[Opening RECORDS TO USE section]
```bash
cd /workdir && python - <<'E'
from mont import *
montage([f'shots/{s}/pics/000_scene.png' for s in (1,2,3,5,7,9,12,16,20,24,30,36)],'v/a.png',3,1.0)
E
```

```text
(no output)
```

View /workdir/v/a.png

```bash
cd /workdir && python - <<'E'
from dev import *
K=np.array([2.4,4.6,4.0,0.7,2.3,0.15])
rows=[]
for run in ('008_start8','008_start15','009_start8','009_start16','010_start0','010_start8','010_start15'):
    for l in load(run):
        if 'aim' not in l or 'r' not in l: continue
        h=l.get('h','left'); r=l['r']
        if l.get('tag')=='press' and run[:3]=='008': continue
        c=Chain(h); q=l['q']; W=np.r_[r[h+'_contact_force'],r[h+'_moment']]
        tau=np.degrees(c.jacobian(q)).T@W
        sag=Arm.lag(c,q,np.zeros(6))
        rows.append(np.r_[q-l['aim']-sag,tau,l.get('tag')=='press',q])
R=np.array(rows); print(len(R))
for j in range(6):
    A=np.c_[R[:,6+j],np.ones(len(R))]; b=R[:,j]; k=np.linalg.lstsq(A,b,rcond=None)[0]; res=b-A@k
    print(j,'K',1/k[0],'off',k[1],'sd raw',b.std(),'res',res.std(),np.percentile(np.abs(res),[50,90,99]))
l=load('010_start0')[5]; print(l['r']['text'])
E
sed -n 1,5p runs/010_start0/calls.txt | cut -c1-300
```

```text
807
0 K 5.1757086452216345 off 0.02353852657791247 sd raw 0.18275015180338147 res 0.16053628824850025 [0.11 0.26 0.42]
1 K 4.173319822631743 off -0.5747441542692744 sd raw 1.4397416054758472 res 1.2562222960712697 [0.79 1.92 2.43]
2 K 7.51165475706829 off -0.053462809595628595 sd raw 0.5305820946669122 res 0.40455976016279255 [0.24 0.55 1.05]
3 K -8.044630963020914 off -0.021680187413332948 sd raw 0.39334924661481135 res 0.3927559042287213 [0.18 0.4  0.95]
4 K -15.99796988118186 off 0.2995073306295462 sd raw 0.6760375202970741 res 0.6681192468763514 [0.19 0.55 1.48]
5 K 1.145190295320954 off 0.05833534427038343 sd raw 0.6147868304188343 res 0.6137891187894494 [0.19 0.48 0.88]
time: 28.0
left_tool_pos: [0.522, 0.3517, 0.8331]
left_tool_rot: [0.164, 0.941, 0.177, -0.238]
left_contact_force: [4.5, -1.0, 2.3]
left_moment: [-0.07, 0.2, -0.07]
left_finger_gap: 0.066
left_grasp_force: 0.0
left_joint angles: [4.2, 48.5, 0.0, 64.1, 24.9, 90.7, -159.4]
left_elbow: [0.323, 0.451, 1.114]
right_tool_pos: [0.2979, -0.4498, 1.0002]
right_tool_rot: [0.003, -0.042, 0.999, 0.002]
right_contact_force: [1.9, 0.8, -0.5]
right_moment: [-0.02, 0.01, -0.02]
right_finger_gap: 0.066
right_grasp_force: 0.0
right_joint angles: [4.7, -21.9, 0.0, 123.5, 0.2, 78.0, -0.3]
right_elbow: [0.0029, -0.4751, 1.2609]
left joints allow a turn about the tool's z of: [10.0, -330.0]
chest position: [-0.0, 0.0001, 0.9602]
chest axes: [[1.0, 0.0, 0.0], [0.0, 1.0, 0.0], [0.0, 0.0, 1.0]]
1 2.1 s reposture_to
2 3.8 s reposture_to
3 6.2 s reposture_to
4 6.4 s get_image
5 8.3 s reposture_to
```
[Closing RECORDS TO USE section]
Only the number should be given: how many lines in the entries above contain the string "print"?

3